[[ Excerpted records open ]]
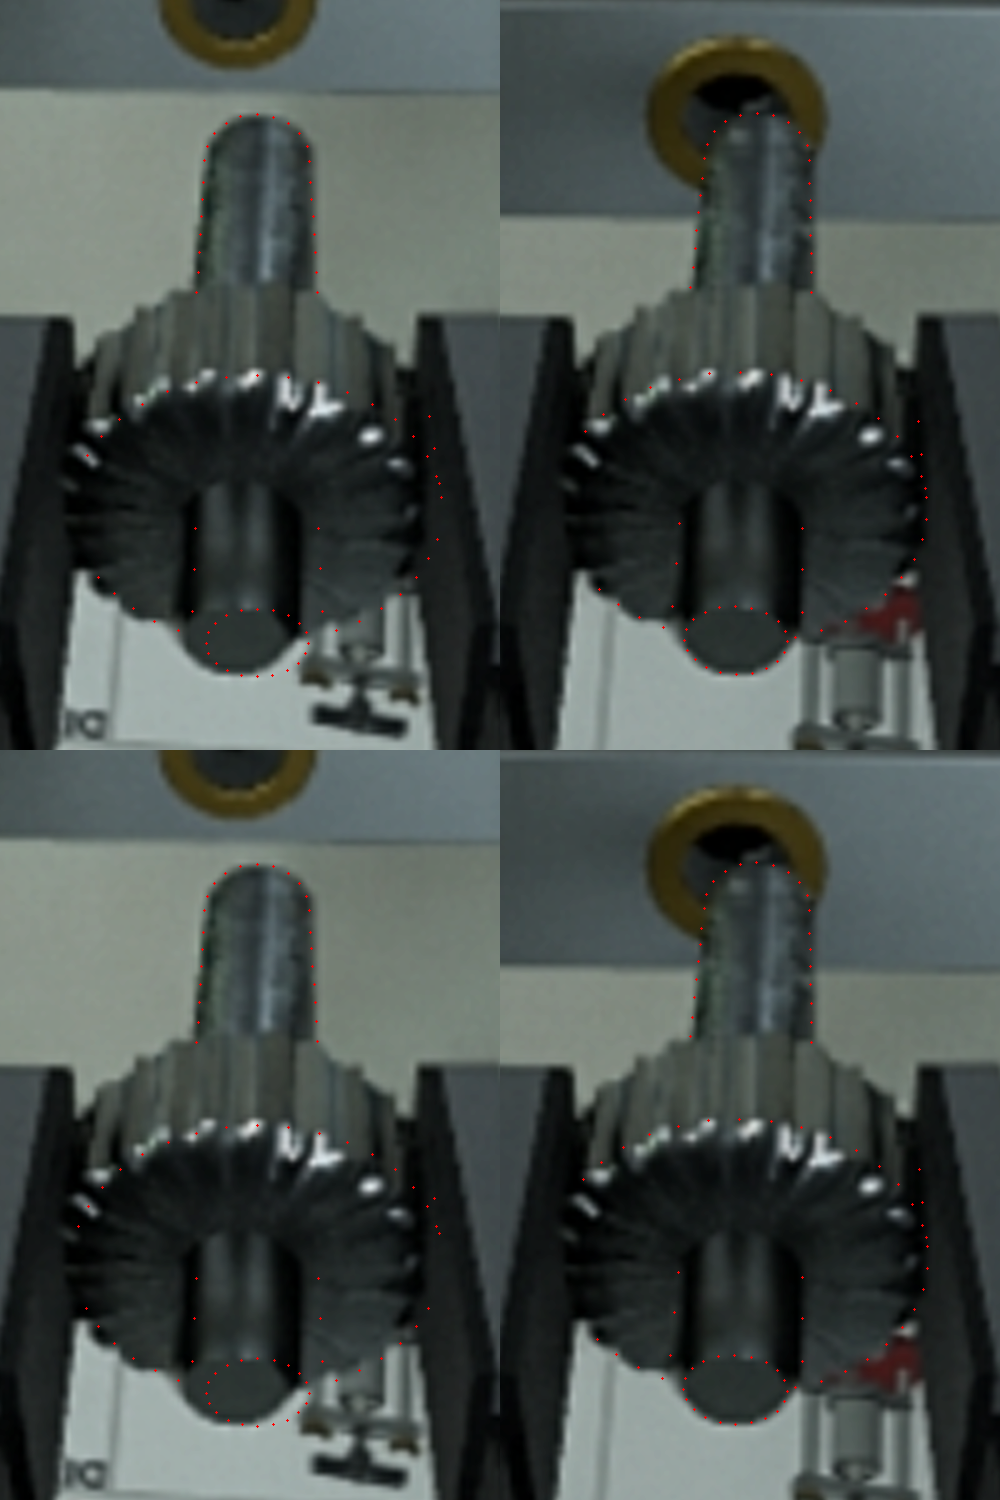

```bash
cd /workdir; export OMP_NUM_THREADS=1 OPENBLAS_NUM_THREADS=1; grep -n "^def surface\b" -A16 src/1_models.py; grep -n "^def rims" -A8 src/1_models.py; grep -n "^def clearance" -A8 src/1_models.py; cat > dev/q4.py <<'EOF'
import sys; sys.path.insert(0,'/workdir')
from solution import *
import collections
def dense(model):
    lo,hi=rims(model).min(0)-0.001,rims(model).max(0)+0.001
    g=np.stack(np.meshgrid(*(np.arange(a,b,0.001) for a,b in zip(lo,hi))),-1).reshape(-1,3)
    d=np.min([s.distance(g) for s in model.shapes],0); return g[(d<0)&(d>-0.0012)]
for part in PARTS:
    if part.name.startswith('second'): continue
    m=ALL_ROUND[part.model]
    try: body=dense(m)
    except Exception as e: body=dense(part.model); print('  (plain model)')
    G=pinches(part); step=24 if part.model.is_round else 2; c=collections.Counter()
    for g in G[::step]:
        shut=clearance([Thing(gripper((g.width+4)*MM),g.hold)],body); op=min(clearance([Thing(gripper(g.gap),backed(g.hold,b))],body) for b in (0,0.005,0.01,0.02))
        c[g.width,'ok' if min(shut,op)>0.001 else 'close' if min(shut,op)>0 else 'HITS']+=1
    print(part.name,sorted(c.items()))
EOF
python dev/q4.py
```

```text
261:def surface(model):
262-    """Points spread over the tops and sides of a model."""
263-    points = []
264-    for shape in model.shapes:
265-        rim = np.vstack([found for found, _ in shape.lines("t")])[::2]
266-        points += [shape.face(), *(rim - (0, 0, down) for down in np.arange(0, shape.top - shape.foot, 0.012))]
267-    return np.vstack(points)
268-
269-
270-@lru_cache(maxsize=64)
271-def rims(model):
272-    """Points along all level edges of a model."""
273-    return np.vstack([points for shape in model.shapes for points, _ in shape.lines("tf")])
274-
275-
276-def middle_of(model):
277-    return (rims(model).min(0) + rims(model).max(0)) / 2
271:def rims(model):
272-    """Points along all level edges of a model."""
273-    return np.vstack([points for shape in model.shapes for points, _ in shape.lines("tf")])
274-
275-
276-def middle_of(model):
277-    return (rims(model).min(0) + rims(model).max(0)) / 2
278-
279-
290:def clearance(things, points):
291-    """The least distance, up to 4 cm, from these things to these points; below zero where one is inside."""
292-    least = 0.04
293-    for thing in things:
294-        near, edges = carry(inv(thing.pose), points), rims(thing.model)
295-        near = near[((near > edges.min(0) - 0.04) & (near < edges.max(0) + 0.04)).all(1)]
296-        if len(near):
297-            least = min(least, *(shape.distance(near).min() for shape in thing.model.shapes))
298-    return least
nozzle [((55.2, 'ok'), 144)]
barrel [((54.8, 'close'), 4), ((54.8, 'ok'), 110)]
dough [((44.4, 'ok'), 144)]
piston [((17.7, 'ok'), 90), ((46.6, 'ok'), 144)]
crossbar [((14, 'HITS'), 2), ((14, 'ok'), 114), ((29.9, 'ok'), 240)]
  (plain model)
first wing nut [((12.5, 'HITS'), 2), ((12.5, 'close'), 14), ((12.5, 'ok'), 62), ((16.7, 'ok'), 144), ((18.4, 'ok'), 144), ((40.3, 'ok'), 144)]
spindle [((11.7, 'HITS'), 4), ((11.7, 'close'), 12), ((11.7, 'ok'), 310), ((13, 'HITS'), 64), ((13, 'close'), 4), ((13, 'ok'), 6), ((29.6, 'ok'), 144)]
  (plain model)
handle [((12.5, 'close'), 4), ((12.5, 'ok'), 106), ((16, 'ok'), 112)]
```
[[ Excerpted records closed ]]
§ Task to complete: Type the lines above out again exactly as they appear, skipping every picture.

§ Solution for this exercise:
```bash
cd /workdir; export OMP_NUM_THREADS=1 OPENBLAS_NUM_THREADS=1; grep -n "^def surface\b" -A16 src/1_models.py; grep -n "^def rims" -A8 src/1_models.py; grep -n "^def clearance" -A8 src/1_models.py; cat > dev/q4.py <<'EOF'
import sys; sys.path.insert(0,'/workdir')
from solution import *
import collections
def dense(model):
    lo,hi=rims(model).min(0)-0.001,rims(model).max(0)+0.001
    g=np.stack(np.meshgrid(*(np.arange(a,b,0.001) for a,b in zip(lo,hi))),-1).reshape(-1,3)
    d=np.min([s.distance(g) for s in model.shapes],0); return g[(d<0)&(d>-0.0012)]
for part in PARTS:
    if part.name.startswith('second'): continue
    m=ALL_ROUND[part.model]
    try: body=dense(m)
    except Exception as e: body=dense(part.model); print('  (plain model)')
    G=pinches(part); step=24 if part.model.is_round else 2; c=collections.Counter()
    for g in G[::step]:
        shut=clearance([Thing(gripper((g.width+4)*MM),g.hold)],body); op=min(clearance([Thing(gripper(g.gap),backed(g.hold,b))],body) for b in (0,0.005,0.01,0.02))
        c[g.width,'ok' if min(shut,op)>0.001 else 'close' if min(shut,op)>0 else 'HITS']+=1
    print(part.name,sorted(c.items()))
EOF
python dev/q4.py
```

```text
261:def surface(model):
262-    """Points spread over the tops and sides of a model."""
263-    points = []
264-    for shape in model.shapes:
265-        rim = np.vstack([found for found, _ in shape.lines("t")])[::2]
266-        points += [shape.face(), *(rim - (0, 0, down) for down in np.arange(0, shape.top - shape.foot, 0.012))]
267-    return np.vstack(points)
268-
269-
270-@lru_cache(maxsize=64)
271-def rims(model):
272-    """Points along all level edges of a model."""
273-    return np.vstack([points for shape in model.shapes for points, _ in shape.lines("tf")])
274-
275-
276-def middle_of(model):
277-    return (rims(model).min(0) + rims(model).max(0)) / 2
271:def rims(model):
272-    """Points along all level edges of a model."""
273-    return np.vstack([points for shape in model.shapes for points, _ in shape.lines("tf")])
274-
275-
276-def middle_of(model):
277-    return (rims(model).min(0) + rims(model).max(0)) / 2
278-
279-
290:def clearance(things, points):
291-    """The least distance, up to 4 cm, from these things to these points; below zero where one is inside."""
292-    least = 0.04
293-    for thing in things:
294-        near, edges = carry(inv(thing.pose), points), rims(thing.model)
295-        near = near[((near > edges.min(0) - 0.04) & (near < edges.max(0) + 0.04)).all(1)]
296-        if len(near):
297-            least = min(least, *(shape.distance(near).min() for shape in thing.model.shapes))
298-    return least
nozzle [((55.2, 'ok'), 144)]
barrel [((54.8, 'close'), 4), ((54.8, 'ok'), 110)]
dough [((44.4, 'ok'), 144)]
piston [((17.7, 'ok'), 90), ((46.6, 'ok'), 144)]
crossbar [((14, 'HITS'), 2), ((14, 'ok'), 114), ((29.9, 'ok'), 240)]
  (plain model)
first wing nut [((12.5, 'HITS'), 2), ((12.5, 'close'), 14), ((12.5, 'ok'), 62), ((16.7, 'ok'), 144), ((18.4, 'ok'), 144), ((40.3, 'ok'), 144)]
spindle [((11.7, 'HITS'), 4), ((11.7, 'close'), 12), ((11.7, 'ok'), 310), ((13, 'HITS'), 64), ((13, 'close'), 4), ((13, 'ok'), 6), ((29.6, 'ok'), 144)]
  (plain model)
handle [((12.5, 'close'), 4), ((12.5, 'ok'), 106), ((16, 'ok'), 112)]
```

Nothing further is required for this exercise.